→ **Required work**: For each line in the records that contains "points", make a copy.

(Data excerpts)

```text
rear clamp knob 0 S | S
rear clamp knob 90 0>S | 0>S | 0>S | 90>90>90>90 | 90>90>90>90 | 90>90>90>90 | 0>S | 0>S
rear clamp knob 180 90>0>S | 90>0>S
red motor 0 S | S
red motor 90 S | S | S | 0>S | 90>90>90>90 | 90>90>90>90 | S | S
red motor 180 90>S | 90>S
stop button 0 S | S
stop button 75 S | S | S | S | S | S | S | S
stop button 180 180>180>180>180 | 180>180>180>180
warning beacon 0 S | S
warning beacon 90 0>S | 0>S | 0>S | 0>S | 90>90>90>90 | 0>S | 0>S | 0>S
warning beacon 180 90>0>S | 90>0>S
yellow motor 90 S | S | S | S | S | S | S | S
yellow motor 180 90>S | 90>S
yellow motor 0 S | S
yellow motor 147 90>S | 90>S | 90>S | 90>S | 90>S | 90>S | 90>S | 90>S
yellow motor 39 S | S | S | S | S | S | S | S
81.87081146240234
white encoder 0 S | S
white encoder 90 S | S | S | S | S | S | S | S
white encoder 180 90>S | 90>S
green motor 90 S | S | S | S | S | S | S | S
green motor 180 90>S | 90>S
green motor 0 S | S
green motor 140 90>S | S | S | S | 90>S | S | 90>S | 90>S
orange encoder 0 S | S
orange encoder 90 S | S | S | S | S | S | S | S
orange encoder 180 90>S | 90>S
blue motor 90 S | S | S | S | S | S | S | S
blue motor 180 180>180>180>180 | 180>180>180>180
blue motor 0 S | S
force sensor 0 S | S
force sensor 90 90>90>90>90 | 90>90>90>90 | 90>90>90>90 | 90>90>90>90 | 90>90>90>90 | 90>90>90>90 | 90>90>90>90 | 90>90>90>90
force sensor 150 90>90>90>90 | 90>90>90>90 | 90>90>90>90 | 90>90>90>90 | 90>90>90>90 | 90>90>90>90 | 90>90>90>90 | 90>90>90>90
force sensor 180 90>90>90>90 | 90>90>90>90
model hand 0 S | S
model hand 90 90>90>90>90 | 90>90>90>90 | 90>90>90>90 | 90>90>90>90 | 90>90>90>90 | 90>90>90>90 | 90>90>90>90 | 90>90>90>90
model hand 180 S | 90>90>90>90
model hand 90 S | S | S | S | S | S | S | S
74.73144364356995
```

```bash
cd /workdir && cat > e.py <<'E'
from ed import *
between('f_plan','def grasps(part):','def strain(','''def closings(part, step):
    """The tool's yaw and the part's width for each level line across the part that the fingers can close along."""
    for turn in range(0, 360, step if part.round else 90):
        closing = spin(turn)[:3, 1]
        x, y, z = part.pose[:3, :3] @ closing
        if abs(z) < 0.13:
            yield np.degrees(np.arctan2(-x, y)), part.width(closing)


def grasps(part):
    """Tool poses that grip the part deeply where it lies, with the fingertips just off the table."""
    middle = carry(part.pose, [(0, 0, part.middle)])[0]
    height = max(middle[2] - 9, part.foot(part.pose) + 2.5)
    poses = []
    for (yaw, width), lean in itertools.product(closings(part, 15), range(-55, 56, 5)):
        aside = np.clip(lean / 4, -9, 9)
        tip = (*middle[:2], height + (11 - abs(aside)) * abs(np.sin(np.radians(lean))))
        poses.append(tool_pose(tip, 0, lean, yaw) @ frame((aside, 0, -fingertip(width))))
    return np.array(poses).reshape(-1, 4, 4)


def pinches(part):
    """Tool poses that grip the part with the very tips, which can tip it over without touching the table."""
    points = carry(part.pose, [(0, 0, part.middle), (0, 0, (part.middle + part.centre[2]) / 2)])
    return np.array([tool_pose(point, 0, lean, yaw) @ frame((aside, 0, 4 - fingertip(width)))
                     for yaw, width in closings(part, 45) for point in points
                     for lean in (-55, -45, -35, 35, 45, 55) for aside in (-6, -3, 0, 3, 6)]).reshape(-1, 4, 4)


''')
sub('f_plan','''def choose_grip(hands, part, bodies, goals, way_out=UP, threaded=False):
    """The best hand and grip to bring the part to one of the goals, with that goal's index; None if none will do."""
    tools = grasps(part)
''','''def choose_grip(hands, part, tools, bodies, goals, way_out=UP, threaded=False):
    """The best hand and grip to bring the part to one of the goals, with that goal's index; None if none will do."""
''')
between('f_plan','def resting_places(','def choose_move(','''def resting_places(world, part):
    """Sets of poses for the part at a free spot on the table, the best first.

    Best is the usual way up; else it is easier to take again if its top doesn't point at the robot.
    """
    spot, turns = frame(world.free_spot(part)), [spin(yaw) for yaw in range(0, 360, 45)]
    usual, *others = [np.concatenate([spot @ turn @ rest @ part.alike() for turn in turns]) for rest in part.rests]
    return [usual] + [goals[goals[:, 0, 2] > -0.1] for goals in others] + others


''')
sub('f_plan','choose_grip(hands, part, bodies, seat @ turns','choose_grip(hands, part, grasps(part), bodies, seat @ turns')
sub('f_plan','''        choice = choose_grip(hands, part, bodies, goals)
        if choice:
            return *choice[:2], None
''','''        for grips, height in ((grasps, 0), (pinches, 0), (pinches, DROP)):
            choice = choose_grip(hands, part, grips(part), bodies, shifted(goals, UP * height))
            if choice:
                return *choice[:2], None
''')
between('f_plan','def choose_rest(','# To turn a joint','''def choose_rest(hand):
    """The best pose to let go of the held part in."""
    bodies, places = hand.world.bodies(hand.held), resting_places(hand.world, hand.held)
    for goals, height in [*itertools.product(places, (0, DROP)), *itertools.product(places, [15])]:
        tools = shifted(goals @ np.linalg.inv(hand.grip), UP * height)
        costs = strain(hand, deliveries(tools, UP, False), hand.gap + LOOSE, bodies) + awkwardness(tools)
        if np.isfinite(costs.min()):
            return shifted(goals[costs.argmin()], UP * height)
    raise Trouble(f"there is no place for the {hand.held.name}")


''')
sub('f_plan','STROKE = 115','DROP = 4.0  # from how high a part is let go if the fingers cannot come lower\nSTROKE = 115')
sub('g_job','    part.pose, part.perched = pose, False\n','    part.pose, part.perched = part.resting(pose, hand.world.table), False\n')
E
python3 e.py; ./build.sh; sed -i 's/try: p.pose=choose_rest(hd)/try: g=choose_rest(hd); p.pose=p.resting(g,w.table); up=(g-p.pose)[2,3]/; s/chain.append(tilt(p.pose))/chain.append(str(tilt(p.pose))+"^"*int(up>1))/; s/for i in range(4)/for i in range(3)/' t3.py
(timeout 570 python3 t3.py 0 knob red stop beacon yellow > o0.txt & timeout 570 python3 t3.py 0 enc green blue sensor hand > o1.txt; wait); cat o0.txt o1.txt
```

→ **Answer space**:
    points = carry(part.pose, [(0, 0, part.middle), (0, 0, (part.middle + part.centre[2]) / 2)])
                     for yaw, width in closings(part, 45) for point in points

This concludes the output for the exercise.